Los científicos han comenzado a descubrir cuáles son los genes que participan en la arquitectura del cuerpo animal. Para ello, han utilizado animales simples, sobre todo insectos y gusanos. Así, han empezado a catalogar los genes que controlan la morfología, la anatomía, de los animales. En un estudio reciente, el Dr. Lewis y sus colegas, de la Universidad de Wisconsin, en los EE.UU. han descubierto el funcionamiento de dos genes que controlan el número de patas del escarabajo rojo de la harina.
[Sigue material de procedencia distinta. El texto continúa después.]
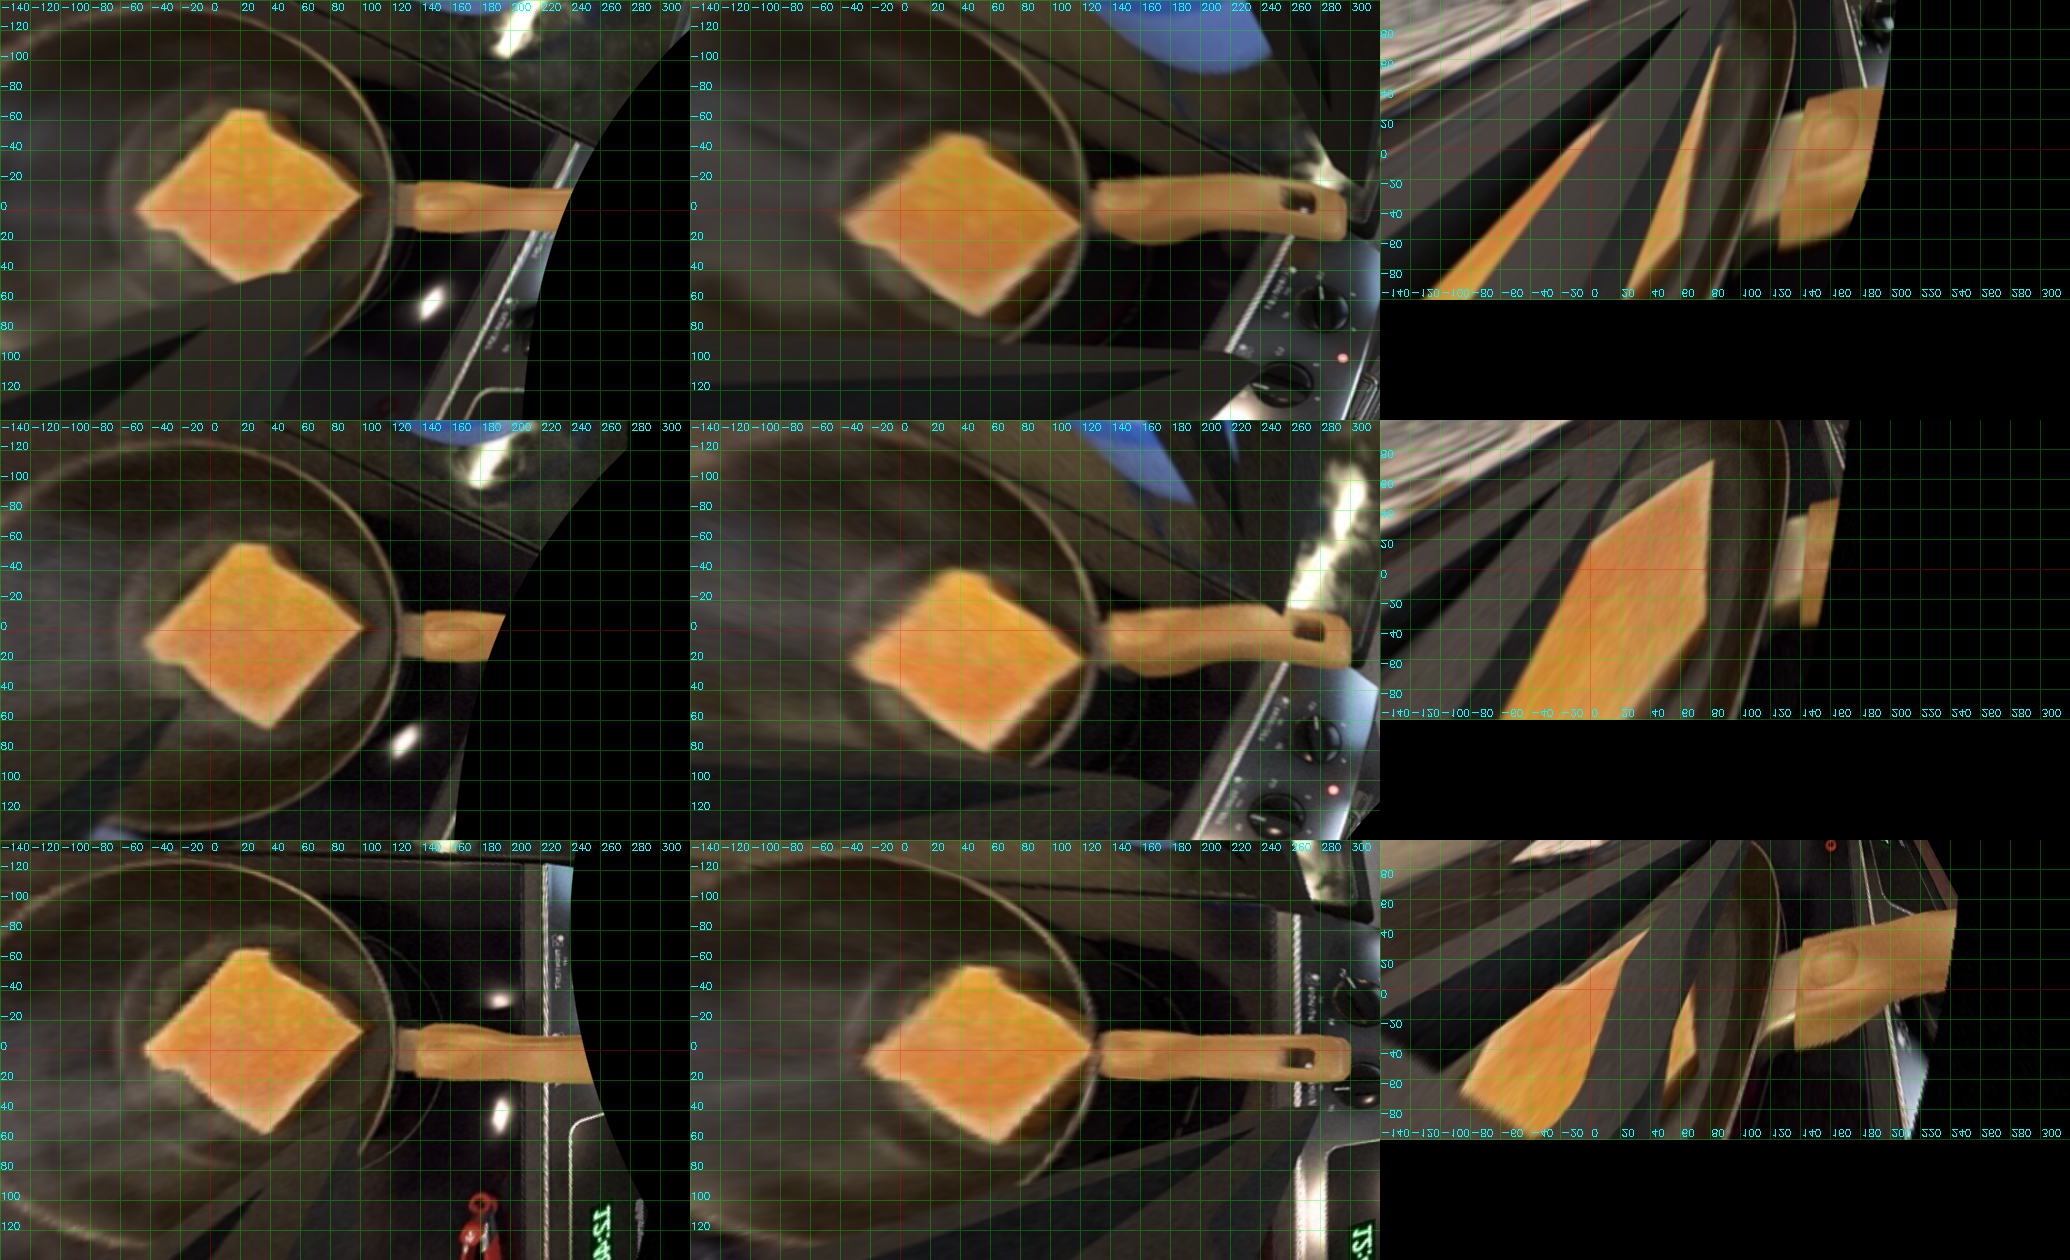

Modificando esos genes han sido capaces de aumentar, en efecto, el número de patas de ese animal (ver figura).

Aunque la identidad genética entre los insectos y los animales superiores, entre los que me atrevo a incluir al ser humano, es mayor de la que nos gustaría, queda mucho camino por andar para descubrir qué genes son los encargados de controlar el número de muslos de un pollo. Sin embargo, no me cabe duda de que, ya que es cuestión de patas, todo se andará y la ciencia descubrirá también ese secreto. Los avances en la obtención de secuencias de los genomas enteros de diversos animales y su comparación entre sí nos permitirán, por ejemplo, averiguar por qué un gato y un tigre son tan parecidos en su morfología y tan diferentes en su talla, así como otros secretos de la morfología animal. Sin embargo, dadas las implicaciones que estos trabajos pueden tener para el futuro de la Humanidad, creo que habrá que avanzar con cautela, no vayamos a meter la pata, o, en este caso, las patas.